Frank Little had a little model for his business but that was quality business. Leveraging on quality and brands, ConAgra Foods (CAG, Financial) has emerged as one of the big players in the packaged food market in U.S. Owing to economic and market vulnerabilities, the company went for a seismic shift in its business strategies over the past decades in order to become a popular name across households. The recent results as well as company’s activity show a positive trend of reviving the profit-rich grain mills in Nebraska into one of the biggest prepared and processed food provider globally.

The U.S. economy is finally seeing sustainable growth momentum as evidenced by increasing employment numbers and appreciation of the dollar in the currency market. However, the buying spree has not yet hit the pre-2007 levels, as the indicators are not strong enough to sustain such buying activity. The investors are still conservative and require more progressive indicators of an end to recession gloom.

Shift in the food market

Recently, the Citigroup downgraded the food stocks including ConAgra from buy to neutral due to exposure to global markets as well as high consumerism being already priced in their stocks. The strengthening dollar acts like a double-edged sword as it increases purchasing power of the economy on one hand whereas it decreases the price competitiveness of the international players on the other.

ConAgra has been losing market share to its competitors due to shift in consumer preferences to a more nutritious diet over cereals, which contain high contents of sugar. Recently, Post Holdings (POST, Financial) announced the buyout of MOM Brands of cereal to give US consumers a better variety of cereal for healthy breakfast while General Mills (GIS, Financial) announced that it would launch 50 gluten-free and protein enriched products as a healthier option to the U.S. consumers.

Dissecting the result

The company’s performance was quite dismal for the second quarter of 2015. However, ConAgra Foods is going for some assessed strategies to have better household penetration and downturn all macro-headwinds.

The operating profit (as shown above) was completely dragged down by private brands, which the company is expecting to revive before May 2016.

Though the sales of Consumer Foods Segment declined, it showed a better operational margin mainly because of packaging, assortment, product, and merchandising initiatives. The company also recently teamed up with Laura Vitale, an internet cooking show host where it will share recipes for V-Day meal and consumers after selecting the recipe will be able to cart their relevant ingredients at one click. This is one of the greatest penetration strategies seen by the company.

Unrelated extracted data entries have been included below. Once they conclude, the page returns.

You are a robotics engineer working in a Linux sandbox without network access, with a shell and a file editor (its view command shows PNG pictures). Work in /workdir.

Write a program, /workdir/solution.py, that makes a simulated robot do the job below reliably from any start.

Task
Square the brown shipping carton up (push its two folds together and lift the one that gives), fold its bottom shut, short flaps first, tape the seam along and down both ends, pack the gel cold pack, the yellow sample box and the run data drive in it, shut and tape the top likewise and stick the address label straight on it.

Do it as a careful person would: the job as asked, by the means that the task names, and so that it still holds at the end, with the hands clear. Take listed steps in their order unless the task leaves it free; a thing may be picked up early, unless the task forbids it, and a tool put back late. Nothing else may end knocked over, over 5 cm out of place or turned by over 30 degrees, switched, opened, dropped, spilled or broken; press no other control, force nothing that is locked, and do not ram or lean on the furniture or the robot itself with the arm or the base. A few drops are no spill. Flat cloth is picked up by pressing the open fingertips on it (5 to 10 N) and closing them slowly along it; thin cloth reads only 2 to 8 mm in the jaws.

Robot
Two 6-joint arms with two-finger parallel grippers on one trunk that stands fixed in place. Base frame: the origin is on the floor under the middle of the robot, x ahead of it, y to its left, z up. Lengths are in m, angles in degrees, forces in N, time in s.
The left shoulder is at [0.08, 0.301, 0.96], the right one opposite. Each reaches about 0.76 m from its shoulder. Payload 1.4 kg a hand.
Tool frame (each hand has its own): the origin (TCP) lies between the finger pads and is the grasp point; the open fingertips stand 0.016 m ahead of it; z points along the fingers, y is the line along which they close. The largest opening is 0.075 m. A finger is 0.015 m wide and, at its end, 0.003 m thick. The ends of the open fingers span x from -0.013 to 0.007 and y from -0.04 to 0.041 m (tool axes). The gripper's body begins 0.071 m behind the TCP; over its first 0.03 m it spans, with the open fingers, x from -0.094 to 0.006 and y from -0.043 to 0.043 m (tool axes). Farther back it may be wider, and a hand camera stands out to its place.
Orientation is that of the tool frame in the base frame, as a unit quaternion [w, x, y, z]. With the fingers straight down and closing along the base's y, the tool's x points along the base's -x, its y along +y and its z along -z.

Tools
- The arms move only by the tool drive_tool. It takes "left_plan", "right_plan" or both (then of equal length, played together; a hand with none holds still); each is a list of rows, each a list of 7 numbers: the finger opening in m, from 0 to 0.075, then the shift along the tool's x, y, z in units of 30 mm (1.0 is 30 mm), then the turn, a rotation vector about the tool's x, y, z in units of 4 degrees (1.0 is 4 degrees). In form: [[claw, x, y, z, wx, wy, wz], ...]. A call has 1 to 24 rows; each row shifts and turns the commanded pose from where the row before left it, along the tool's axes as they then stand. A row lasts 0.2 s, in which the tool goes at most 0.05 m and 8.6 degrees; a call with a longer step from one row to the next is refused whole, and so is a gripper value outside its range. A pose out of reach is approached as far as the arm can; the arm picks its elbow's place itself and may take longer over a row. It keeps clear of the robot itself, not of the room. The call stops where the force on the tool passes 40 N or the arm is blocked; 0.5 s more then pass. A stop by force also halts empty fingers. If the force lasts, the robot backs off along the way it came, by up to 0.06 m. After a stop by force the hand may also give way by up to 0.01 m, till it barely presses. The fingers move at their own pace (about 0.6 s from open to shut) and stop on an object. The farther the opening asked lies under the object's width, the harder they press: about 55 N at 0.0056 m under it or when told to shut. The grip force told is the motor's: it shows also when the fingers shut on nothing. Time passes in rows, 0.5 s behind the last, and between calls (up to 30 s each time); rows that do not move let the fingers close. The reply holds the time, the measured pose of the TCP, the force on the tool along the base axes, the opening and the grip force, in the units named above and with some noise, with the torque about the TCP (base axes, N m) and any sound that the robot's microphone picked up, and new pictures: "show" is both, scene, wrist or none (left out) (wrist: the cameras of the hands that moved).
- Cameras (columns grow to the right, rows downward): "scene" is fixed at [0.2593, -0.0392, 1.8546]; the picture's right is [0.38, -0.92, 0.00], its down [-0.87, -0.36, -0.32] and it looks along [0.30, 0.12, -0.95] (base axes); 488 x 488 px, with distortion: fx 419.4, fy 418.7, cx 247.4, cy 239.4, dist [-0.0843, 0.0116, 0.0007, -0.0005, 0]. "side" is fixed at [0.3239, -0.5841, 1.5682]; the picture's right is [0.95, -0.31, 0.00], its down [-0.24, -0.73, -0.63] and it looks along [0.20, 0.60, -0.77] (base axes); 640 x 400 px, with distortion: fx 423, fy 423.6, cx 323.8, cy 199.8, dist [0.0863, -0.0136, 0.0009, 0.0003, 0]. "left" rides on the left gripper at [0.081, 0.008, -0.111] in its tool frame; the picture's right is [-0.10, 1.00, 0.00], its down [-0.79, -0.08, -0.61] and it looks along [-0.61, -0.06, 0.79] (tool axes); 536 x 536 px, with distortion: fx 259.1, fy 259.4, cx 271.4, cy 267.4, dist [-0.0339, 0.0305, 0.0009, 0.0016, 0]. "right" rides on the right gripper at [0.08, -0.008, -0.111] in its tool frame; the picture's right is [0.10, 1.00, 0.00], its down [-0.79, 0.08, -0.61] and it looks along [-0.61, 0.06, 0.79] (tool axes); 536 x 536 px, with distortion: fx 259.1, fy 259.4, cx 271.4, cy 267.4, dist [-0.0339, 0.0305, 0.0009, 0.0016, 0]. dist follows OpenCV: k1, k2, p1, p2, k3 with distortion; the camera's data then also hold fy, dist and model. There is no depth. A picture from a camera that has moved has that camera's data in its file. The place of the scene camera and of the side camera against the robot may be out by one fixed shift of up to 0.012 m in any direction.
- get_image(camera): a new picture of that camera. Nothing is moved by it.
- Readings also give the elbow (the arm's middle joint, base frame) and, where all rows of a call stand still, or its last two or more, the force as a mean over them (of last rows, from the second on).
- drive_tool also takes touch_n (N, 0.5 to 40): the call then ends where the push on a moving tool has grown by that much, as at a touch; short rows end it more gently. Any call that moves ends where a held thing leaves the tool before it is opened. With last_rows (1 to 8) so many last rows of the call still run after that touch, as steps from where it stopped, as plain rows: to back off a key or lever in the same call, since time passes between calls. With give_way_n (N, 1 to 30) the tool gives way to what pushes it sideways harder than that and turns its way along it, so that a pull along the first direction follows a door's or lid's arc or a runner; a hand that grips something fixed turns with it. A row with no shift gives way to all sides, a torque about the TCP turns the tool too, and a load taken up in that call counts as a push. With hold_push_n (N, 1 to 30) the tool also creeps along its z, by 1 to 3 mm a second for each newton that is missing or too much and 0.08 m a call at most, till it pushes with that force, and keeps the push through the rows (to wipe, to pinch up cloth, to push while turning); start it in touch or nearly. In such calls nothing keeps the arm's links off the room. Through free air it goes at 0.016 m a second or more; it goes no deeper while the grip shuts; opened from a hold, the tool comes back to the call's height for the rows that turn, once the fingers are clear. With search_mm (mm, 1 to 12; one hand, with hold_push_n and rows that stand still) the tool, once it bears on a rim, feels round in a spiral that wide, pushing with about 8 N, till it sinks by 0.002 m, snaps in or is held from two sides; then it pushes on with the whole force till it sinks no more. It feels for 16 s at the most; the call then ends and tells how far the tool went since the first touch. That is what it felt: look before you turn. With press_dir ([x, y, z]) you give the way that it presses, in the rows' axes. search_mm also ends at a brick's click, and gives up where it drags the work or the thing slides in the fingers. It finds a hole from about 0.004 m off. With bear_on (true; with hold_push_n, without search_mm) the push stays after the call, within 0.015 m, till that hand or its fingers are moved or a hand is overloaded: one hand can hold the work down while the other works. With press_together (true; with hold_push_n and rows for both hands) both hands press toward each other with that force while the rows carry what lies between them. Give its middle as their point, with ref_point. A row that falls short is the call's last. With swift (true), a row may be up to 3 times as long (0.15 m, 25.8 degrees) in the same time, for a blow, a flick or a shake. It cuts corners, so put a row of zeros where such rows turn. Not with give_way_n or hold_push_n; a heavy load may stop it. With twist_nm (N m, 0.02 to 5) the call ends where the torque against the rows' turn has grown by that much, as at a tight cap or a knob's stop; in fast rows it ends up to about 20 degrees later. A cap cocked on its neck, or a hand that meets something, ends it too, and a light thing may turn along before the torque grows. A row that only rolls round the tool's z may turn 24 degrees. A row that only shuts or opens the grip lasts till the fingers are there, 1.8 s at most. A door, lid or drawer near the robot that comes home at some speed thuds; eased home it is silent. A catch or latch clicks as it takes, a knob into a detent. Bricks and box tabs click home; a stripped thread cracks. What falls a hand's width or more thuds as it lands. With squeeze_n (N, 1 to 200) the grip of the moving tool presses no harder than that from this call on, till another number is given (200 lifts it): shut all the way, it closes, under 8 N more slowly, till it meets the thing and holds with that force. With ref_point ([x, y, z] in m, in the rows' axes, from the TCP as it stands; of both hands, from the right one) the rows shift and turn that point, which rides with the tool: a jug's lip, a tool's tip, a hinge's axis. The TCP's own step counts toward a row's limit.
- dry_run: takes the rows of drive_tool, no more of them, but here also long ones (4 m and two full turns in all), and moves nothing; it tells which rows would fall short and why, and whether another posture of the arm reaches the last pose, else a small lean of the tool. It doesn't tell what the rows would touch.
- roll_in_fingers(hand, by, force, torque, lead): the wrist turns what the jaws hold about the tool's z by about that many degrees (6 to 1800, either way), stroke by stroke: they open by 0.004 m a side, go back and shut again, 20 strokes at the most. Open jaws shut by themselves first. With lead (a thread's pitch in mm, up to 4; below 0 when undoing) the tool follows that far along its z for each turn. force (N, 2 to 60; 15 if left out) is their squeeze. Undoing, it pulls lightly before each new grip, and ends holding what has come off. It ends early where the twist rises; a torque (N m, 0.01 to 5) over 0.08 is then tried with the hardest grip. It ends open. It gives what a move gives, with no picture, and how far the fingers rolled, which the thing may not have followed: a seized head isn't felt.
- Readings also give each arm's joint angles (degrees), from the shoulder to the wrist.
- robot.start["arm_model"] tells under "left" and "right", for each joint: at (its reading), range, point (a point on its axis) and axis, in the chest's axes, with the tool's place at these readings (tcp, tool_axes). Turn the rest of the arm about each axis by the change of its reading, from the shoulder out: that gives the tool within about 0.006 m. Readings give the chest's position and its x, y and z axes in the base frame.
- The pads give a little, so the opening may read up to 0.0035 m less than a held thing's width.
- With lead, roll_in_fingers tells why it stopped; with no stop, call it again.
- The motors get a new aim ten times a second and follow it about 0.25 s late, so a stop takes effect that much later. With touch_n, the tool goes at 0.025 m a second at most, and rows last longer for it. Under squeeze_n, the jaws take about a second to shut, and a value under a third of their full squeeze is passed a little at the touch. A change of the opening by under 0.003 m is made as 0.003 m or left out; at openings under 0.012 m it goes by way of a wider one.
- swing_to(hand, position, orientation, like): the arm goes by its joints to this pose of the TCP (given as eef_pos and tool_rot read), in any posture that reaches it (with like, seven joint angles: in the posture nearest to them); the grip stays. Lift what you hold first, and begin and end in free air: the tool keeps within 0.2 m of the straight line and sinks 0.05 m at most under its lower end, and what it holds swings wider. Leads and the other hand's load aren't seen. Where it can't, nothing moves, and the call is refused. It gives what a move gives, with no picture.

Sales for the Commercial Foods segment were $ 1.1 billion, up 2% from the prior year period, and segment operating profit was $ 148 million. ConAgra’s Lamb Weston brand, which saw a reduction in the export volume, has partnered with Meijer Frozen Food to expand its potato-processing operations in the country which has been seen as a growth-generating business venture by many due to its estimated positive NPV.

The return on equity showed more downfall than return on invested capital which indicates the cost of equity is decreasing. But looking at the segment level results, the company shows some promising growth keeping in align to its business strategies.

Some of the key highlights of the result were a 90% decrease in EPS primarily because of huge SG&A expense, which included non-cash impairment charges of $ 0.51/ share. The company expects to pay off debt to the tune of $1 billion in the upcoming financial period in order to increase the stockholder’s equity.

Final word

Currently, the stock trades with a forward P/E of around 15.25 as against trailing P/E of about 38; a surge in the earnings can be expected, which indicates this constant dividend payer will give reasonable returns in the future. At the outset even though the company is struggling in retaining its growth momentum, the directional shift by the company surely aims to achieve a higher growth.